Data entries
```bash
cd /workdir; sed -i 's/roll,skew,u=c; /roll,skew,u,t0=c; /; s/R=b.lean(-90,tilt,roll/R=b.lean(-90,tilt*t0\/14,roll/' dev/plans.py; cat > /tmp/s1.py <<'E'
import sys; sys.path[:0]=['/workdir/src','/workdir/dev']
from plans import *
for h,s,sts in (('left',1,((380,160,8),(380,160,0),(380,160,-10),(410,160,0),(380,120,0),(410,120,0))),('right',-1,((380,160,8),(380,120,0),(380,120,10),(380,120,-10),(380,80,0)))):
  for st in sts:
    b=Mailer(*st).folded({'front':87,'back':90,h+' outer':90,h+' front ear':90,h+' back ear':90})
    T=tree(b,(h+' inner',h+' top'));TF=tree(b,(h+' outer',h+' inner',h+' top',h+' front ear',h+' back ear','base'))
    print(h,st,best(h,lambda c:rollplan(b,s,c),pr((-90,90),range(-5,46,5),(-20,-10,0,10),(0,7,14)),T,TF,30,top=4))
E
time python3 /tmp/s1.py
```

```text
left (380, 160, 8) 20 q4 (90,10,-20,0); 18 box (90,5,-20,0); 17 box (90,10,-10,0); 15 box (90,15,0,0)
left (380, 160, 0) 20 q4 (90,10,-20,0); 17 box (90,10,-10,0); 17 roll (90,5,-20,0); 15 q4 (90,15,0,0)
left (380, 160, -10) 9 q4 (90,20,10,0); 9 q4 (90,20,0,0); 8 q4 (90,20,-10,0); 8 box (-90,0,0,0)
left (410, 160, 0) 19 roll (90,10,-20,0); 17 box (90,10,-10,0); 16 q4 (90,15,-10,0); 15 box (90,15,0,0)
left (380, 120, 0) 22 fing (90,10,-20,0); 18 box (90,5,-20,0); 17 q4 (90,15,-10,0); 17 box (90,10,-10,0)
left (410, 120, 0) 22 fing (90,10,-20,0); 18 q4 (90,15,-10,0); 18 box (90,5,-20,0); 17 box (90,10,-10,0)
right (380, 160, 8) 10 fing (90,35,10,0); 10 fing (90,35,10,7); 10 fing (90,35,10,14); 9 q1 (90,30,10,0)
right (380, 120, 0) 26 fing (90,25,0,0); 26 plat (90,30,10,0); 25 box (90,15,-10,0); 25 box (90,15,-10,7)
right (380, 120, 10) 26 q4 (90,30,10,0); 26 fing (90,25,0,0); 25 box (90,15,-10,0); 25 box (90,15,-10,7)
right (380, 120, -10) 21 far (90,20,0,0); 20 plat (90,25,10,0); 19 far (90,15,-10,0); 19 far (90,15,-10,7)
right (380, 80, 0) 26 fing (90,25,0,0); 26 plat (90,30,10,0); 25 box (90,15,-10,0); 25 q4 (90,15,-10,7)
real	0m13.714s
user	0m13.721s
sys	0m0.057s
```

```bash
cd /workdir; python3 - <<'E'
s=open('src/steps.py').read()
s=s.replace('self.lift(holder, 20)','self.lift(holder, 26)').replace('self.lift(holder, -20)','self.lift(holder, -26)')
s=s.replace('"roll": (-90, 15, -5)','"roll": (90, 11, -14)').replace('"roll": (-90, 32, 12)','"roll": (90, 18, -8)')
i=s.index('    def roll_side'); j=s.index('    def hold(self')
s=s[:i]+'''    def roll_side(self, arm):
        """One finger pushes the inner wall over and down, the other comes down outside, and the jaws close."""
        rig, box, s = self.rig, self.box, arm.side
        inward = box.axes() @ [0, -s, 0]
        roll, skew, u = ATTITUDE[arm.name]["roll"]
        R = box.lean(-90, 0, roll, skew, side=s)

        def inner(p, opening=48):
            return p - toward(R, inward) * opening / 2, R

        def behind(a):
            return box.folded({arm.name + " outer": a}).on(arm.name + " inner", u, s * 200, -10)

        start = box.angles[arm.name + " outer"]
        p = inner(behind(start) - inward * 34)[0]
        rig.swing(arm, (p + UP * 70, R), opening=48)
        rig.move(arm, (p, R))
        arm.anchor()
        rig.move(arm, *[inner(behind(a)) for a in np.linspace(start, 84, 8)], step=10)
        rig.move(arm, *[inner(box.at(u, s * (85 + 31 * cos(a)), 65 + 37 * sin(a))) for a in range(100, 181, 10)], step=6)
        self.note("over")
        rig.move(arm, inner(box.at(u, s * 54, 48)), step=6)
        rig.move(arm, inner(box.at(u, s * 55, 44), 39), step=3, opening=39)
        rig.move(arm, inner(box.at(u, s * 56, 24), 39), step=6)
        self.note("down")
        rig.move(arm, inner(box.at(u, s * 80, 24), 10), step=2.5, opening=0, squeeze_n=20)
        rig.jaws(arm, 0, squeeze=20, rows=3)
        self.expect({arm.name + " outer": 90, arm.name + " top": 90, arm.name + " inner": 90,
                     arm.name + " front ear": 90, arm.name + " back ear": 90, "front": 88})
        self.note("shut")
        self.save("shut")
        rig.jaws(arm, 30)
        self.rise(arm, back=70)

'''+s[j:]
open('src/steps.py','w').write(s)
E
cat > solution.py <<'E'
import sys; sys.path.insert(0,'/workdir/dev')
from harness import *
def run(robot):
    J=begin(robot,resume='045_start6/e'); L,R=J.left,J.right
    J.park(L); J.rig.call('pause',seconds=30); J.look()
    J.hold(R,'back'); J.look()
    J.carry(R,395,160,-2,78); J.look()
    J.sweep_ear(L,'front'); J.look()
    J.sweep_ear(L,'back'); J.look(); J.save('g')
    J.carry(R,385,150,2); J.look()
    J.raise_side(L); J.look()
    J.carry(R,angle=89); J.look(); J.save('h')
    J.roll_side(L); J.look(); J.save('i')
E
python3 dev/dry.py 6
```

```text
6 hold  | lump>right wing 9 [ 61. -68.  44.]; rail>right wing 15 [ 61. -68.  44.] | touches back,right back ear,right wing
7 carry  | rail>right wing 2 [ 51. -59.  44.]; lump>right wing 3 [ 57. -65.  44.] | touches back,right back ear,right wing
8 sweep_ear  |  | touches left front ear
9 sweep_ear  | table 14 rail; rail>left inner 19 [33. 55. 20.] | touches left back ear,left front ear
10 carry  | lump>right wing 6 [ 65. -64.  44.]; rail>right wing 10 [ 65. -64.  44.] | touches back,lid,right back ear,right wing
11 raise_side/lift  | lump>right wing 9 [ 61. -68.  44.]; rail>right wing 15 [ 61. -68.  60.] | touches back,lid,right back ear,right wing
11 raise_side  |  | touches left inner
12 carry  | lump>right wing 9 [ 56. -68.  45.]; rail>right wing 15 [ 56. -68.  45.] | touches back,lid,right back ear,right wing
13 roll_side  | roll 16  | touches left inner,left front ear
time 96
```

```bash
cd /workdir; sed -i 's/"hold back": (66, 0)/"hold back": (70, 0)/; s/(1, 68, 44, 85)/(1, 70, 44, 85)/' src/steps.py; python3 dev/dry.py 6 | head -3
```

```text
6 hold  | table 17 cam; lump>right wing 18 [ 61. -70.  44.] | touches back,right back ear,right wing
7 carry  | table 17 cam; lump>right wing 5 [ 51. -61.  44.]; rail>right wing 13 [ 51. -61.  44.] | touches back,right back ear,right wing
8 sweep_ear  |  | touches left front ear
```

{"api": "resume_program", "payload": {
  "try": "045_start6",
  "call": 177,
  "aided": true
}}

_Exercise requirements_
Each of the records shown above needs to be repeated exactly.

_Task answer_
```bash
cd /workdir; sed -i 's/roll,skew,u=c; /roll,skew,u,t0=c; /; s/R=b.lean(-90,tilt,roll/R=b.lean(-90,tilt*t0\/14,roll/' dev/plans.py; cat > /tmp/s1.py <<'E'
import sys; sys.path[:0]=['/workdir/src','/workdir/dev']
from plans import *
for h,s,sts in (('left',1,((380,160,8),(380,160,0),(380,160,-10),(410,160,0),(380,120,0),(410,120,0))),('right',-1,((380,160,8),(380,120,0),(380,120,10),(380,120,-10),(380,80,0)))):
  for st in sts:
    b=Mailer(*st).folded({'front':87,'back':90,h+' outer':90,h+' front ear':90,h+' back ear':90})
    T=tree(b,(h+' inner',h+' top'));TF=tree(b,(h+' outer',h+' inner',h+' top',h+' front ear',h+' back ear','base'))
    print(h,st,best(h,lambda c:rollplan(b,s,c),pr((-90,90),range(-5,46,5),(-20,-10,0,10),(0,7,14)),T,TF,30,top=4))
E
time python3 /tmp/s1.py
```

```text
left (380, 160, 8) 20 q4 (90,10,-20,0); 18 box (90,5,-20,0); 17 box (90,10,-10,0); 15 box (90,15,0,0)
left (380, 160, 0) 20 q4 (90,10,-20,0); 17 box (90,10,-10,0); 17 roll (90,5,-20,0); 15 q4 (90,15,0,0)
left (380, 160, -10) 9 q4 (90,20,10,0); 9 q4 (90,20,0,0); 8 q4 (90,20,-10,0); 8 box (-90,0,0,0)
left (410, 160, 0) 19 roll (90,10,-20,0); 17 box (90,10,-10,0); 16 q4 (90,15,-10,0); 15 box (90,15,0,0)
left (380, 120, 0) 22 fing (90,10,-20,0); 18 box (90,5,-20,0); 17 q4 (90,15,-10,0); 17 box (90,10,-10,0)
left (410, 120, 0) 22 fing (90,10,-20,0); 18 q4 (90,15,-10,0); 18 box (90,5,-20,0); 17 box (90,10,-10,0)
right (380, 160, 8) 10 fing (90,35,10,0); 10 fing (90,35,10,7); 10 fing (90,35,10,14); 9 q1 (90,30,10,0)
right (380, 120, 0) 26 fing (90,25,0,0); 26 plat (90,30,10,0); 25 box (90,15,-10,0); 25 box (90,15,-10,7)
right (380, 120, 10) 26 q4 (90,30,10,0); 26 fing (90,25,0,0); 25 box (90,15,-10,0); 25 box (90,15,-10,7)
right (380, 120, -10) 21 far (90,20,0,0); 20 plat (90,25,10,0); 19 far (90,15,-10,0); 19 far (90,15,-10,7)
right (380, 80, 0) 26 fing (90,25,0,0); 26 plat (90,30,10,0); 25 box (90,15,-10,0); 25 q4 (90,15,-10,7)
real	0m13.714s
user	0m13.721s
sys	0m0.057s
```

```bash
cd /workdir; python3 - <<'E'
s=open('src/steps.py').read()
s=s.replace('self.lift(holder, 20)','self.lift(holder, 26)').replace('self.lift(holder, -20)','self.lift(holder, -26)')
s=s.replace('"roll": (-90, 15, -5)','"roll": (90, 11, -14)').replace('"roll": (-90, 32, 12)','"roll": (90, 18, -8)')
i=s.index('    def roll_side'); j=s.index('    def hold(self')
s=s[:i]+'''    def roll_side(self, arm):
        """One finger pushes the inner wall over and down, the other comes down outside, and the jaws close."""
        rig, box, s = self.rig, self.box, arm.side
        inward = box.axes() @ [0, -s, 0]
        roll, skew, u = ATTITUDE[arm.name]["roll"]
        R = box.lean(-90, 0, roll, skew, side=s)

        def inner(p, opening=48):
            return p - toward(R, inward) * opening / 2, R

        def behind(a):
            return box.folded({arm.name + " outer": a}).on(arm.name + " inner", u, s * 200, -10)

        start = box.angles[arm.name + " outer"]
        p = inner(behind(start) - inward * 34)[0]
        rig.swing(arm, (p + UP * 70, R), opening=48)
        rig.move(arm, (p, R))
        arm.anchor()
        rig.move(arm, *[inner(behind(a)) for a in np.linspace(start, 84, 8)], step=10)
        rig.move(arm, *[inner(box.at(u, s * (85 + 31 * cos(a)), 65 + 37 * sin(a))) for a in range(100, 181, 10)], step=6)
        self.note("over")
        rig.move(arm, inner(box.at(u, s * 54, 48)), step=6)
        rig.move(arm, inner(box.at(u, s * 55, 44), 39), step=3, opening=39)
        rig.move(arm, inner(box.at(u, s * 56, 24), 39), step=6)
        self.note("down")
        rig.move(arm, inner(box.at(u, s * 80, 24), 10), step=2.5, opening=0, squeeze_n=20)
        rig.jaws(arm, 0, squeeze=20, rows=3)
        self.expect({arm.name + " outer": 90, arm.name + " top": 90, arm.name + " inner": 90,
                     arm.name + " front ear": 90, arm.name + " back ear": 90, "front": 88})
        self.note("shut")
        self.save("shut")
        rig.jaws(arm, 30)
        self.rise(arm, back=70)

'''+s[j:]
open('src/steps.py','w').write(s)
E
cat > solution.py <<'E'
import sys; sys.path.insert(0,'/workdir/dev')
from harness import *
def run(robot):
    J=begin(robot,resume='045_start6/e'); L,R=J.left,J.right
    J.park(L); J.rig.call('pause',seconds=30); J.look()
    J.hold(R,'back'); J.look()
    J.carry(R,395,160,-2,78); J.look()
    J.sweep_ear(L,'front'); J.look()
    J.sweep_ear(L,'back'); J.look(); J.save('g')
    J.carry(R,385,150,2); J.look()
    J.raise_side(L); J.look()
    J.carry(R,angle=89); J.look(); J.save('h')
    J.roll_side(L); J.look(); J.save('i')
E
python3 dev/dry.py 6
```

```text
6 hold  | lump>right wing 9 [ 61. -68.  44.]; rail>right wing 15 [ 61. -68.  44.] | touches back,right back ear,right wing
7 carry  | rail>right wing 2 [ 51. -59.  44.]; lump>right wing 3 [ 57. -65.  44.] | touches back,right back ear,right wing
8 sweep_ear  |  | touches left front ear
9 sweep_ear  | table 14 rail; rail>left inner 19 [33. 55. 20.] | touches left back ear,left front ear
10 carry  | lump>right wing 6 [ 65. -64.  44.]; rail>right wing 10 [ 65. -64.  44.] | touches back,lid,right back ear,right wing
11 raise_side/lift  | lump>right wing 9 [ 61. -68.  44.]; rail>right wing 15 [ 61. -68.  60.] | touches back,lid,right back ear,right wing
11 raise_side  |  | touches left inner
12 carry  | lump>right wing 9 [ 56. -68.  45.]; rail>right wing 15 [ 56. -68.  45.] | touches back,lid,right back ear,right wing
13 roll_side  | roll 16  | touches left inner,left front ear
time 96
```

```bash
cd /workdir; sed -i 's/"hold back": (66, 0)/"hold back": (70, 0)/; s/(1, 68, 44, 85)/(1, 70, 44, 85)/' src/steps.py; python3 dev/dry.py 6 | head -3
```

```text
6 hold  | table 17 cam; lump>right wing 18 [ 61. -70.  44.] | touches back,right back ear,right wing
7 carry  | table 17 cam; lump>right wing 5 [ 51. -61.  44.]; rail>right wing 13 [ 51. -61.  44.] | touches back,right back ear,right wing
8 sweep_ear  |  | touches left front ear
```

{"api": "resume_program", "payload": {
  "try": "045_start6",
  "call": 177,
  "aided": true
}}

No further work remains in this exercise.